Ein Jahr nach seiner Entlassung aus dem Militärdienst ruft Vahap bei ihnen zu Hause an und sagt zu dem verstorbenen Vural Avar, der ans Telefon ging:

„Mein Kommandeur, ich habe eine Tochter bekommen. Wenn Sie es erlauben, möchte ich ihr den Namen meiner Mutter Tuna geben.“

General Avar erlaubt es unter der Bedingung: „Du wirst deine Tochter nicht schlagen, ihr nicht an den Haaren ziehen und sie nicht beschimpfen.“

Dieses Mädchen ist heute eine zweifache Mutter und Gynäkologin, und sowohl sie als auch ihr Vater Vahap erkundigen sich weiterhin regelmäßig nach Tuna Avar.
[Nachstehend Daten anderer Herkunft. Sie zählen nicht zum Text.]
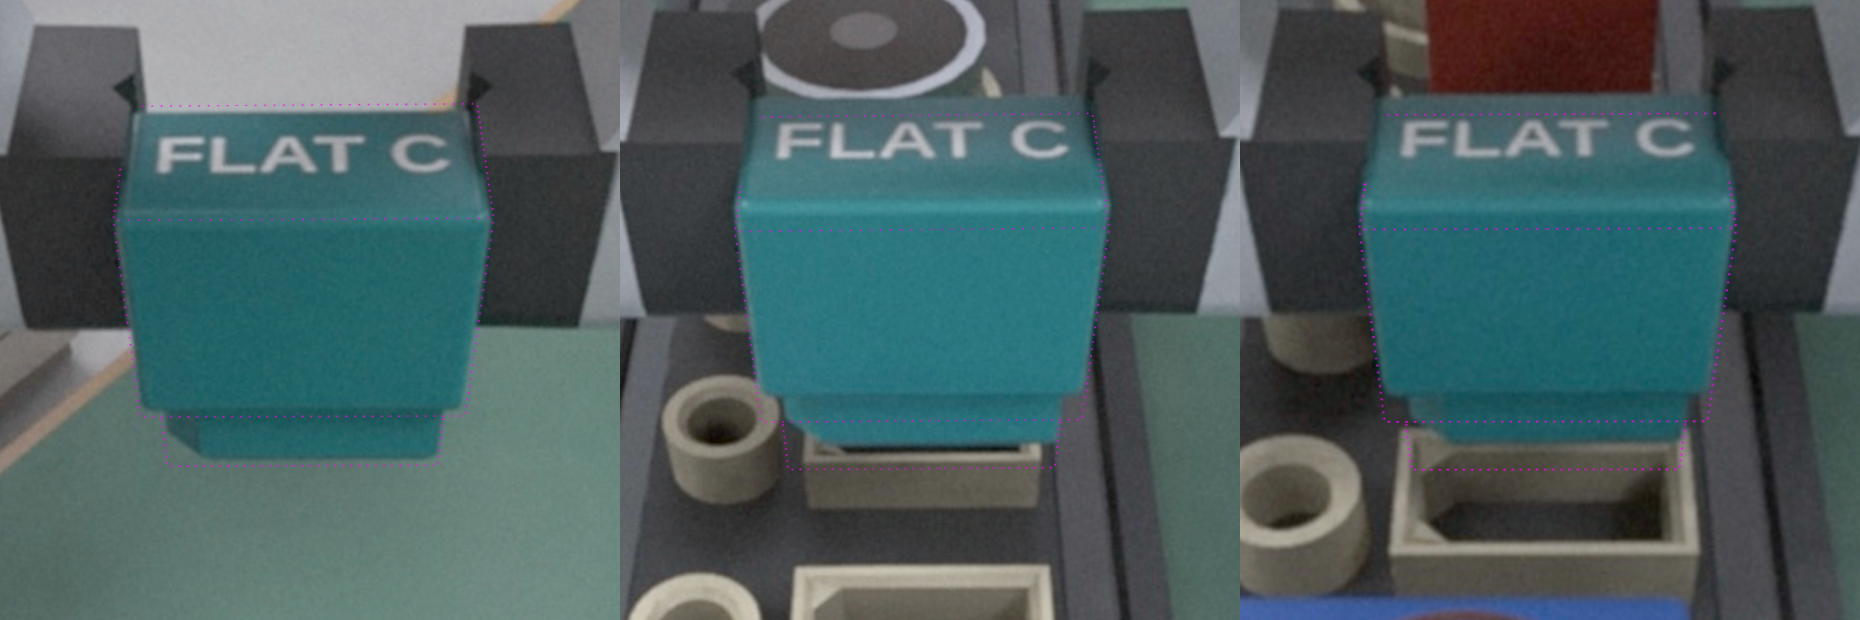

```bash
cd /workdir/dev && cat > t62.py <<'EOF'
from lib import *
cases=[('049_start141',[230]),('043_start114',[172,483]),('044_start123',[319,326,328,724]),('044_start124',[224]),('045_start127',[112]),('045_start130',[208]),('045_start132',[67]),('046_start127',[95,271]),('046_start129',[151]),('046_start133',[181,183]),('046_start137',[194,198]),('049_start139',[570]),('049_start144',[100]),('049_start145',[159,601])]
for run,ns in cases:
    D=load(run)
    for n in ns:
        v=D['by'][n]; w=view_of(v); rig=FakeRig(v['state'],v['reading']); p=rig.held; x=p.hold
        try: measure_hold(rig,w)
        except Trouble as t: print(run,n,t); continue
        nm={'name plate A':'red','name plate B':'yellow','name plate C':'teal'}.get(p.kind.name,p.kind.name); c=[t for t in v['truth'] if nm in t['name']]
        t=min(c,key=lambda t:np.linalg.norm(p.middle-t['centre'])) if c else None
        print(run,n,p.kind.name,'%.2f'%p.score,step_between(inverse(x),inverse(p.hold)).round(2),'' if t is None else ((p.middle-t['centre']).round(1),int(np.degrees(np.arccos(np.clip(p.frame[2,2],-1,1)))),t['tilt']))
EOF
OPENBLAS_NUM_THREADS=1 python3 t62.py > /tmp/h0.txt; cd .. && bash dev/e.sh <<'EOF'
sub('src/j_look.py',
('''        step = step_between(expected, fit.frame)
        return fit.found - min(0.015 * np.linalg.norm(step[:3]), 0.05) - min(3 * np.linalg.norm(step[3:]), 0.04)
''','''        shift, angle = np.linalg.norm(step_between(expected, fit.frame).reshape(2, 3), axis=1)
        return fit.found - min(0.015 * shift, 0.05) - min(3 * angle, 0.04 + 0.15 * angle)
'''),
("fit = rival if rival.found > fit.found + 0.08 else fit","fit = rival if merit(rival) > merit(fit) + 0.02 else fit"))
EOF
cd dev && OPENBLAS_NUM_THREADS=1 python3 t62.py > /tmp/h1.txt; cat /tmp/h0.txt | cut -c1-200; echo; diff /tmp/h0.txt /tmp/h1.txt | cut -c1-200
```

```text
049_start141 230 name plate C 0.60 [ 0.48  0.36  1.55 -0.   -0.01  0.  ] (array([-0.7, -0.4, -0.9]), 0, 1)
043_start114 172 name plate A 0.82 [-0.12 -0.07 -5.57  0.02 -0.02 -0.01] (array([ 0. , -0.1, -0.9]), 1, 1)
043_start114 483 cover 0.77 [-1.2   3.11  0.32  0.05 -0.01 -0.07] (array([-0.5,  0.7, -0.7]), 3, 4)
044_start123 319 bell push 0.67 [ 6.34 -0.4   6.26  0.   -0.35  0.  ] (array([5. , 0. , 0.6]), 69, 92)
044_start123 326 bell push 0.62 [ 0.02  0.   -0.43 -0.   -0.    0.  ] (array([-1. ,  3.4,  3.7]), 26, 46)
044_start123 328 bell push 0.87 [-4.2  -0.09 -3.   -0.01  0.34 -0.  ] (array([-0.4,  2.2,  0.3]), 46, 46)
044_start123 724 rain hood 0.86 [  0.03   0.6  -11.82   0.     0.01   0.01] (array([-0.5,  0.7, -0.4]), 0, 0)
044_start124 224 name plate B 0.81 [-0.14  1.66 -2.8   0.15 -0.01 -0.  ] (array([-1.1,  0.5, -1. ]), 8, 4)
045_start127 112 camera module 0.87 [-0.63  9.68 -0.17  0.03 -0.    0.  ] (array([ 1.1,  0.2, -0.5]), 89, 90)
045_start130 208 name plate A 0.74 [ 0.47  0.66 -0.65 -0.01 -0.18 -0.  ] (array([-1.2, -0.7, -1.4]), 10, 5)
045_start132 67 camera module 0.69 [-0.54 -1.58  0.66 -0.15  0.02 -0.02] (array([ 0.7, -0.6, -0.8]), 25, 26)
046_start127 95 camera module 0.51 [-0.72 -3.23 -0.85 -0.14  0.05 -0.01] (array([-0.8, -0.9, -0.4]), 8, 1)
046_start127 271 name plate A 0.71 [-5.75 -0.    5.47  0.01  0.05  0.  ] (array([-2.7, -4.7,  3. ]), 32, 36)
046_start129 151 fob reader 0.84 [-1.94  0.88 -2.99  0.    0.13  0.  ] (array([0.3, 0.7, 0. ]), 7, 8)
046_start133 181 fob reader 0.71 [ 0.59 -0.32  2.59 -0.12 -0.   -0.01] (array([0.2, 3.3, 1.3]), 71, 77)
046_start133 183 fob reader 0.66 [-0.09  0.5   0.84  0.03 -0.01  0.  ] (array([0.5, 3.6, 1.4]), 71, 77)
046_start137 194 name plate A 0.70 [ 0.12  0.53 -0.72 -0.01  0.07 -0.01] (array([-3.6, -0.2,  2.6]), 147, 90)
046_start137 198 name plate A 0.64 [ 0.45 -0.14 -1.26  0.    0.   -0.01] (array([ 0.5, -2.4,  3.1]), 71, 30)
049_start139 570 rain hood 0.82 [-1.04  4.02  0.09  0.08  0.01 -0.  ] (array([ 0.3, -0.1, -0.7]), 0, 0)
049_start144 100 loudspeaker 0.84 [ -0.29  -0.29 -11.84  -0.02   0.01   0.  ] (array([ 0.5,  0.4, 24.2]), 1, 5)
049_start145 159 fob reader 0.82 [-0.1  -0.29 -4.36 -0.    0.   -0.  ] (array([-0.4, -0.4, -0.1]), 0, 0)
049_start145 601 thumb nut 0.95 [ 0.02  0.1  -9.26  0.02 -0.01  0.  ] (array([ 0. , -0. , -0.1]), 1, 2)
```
DIE ENTLASSUNG DER LEUTNANTE: „ICH WÜRDE VOR KUMMER STERBEN“

Es war unvermeidlich, Tuna Avar, die den verstorbenen General Vural Avar an der Militärakademie kennengelernt und geheiratet hatte, nach der Forderung zur Entlassung jener Leutnante aus der TSK zu fragen, die nach der offiziellen Abschlussfeier ihre Schwerter gekreuzt und gerufen hatten: „Wir sind die Soldaten Mustafa Kemals.“ Bevor ich meine Frage beenden konnte, reagierte sie wie folgt:

„Als ich das hörte, war ich am Boden zerstört. Wir alle wurden als Soldaten Atatürks erzogen, so haben wir gearbeitet. Ich bin seit 1959 bei der TSK. Vural und ich haben uns in jenem Jahr kennengelernt, wir haben als zwei Atatürk-Anhänger geheiratet. Wenn eine Disziplinarstrafe fällig ist, dann soll sie verhängt werden; aber den Beruf zu entziehen, das geht nicht. Es ist keine leichte Ausbildung, sie ist sehr hart – besonders als Frau. Man hat dieselben Bedingungen wie die Männer. Ich hoffe, sie entlassen sie nicht. Sonst wäre ich sehr traurig und würde vor Kummer sterben. Das wäre ein Fehler, der nicht wiedergutzumachen ist.“

Die pensionierte Oberst Tuna Avar trägt großen Schmerz in sich, sie hat Krankheiten... Aber ihr Blick und ihr Herz gehören immer noch der TSK. Deshalb sagte sie, nachdem sie betont hatte, dass sie sich, wenn sie die Möglichkeit hätte, blind wieder für die Luftwaffe entscheiden würde: „Ich rufe alle unsere Mädchen dazu auf, sich der TSK anzuschließen.“

An alle Waffenbrüder und Freunde:

Wir werden General Avar am Sonntag um 13.30 Uhr an seinem Grab auf dem Karşıyaka-Friedhof, Sektor M-18, Parzelle 480, gedenken.